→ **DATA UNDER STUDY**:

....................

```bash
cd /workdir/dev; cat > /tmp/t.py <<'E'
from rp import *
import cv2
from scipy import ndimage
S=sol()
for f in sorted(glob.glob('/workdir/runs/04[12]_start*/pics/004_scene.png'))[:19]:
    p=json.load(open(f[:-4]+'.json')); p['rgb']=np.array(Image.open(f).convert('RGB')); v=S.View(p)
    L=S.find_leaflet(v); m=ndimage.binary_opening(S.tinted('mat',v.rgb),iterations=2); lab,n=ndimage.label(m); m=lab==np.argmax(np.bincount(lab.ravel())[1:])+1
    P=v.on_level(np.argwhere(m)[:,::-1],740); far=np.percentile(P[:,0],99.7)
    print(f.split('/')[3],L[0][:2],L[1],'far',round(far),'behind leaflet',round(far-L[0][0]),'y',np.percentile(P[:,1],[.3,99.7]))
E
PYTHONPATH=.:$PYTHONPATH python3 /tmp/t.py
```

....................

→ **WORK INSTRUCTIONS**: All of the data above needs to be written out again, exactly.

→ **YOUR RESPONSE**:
```bash
cd /workdir/dev; cat > /tmp/t.py <<'E'
from rp import *
import cv2
from scipy import ndimage
S=sol()
for f in sorted(glob.glob('/workdir/runs/04[12]_start*/pics/004_scene.png'))[:19]:
    p=json.load(open(f[:-4]+'.json')); p['rgb']=np.array(Image.open(f).convert('RGB')); v=S.View(p)
    L=S.find_leaflet(v); m=ndimage.binary_opening(S.tinted('mat',v.rgb),iterations=2); lab,n=ndimage.label(m); m=lab==np.argmax(np.bincount(lab.ravel())[1:])+1
    P=v.on_level(np.argwhere(m)[:,::-1],740); far=np.percentile(P[:,0],99.7)
    print(f.split('/')[3],L[0][:2],L[1],'far',round(far),'behind leaflet',round(far-L[0][0]),'y',np.percentile(P[:,1],[.3,99.7]))
E
PYTHONPATH=.:$PYTHONPATH python3 /tmp/t.py
```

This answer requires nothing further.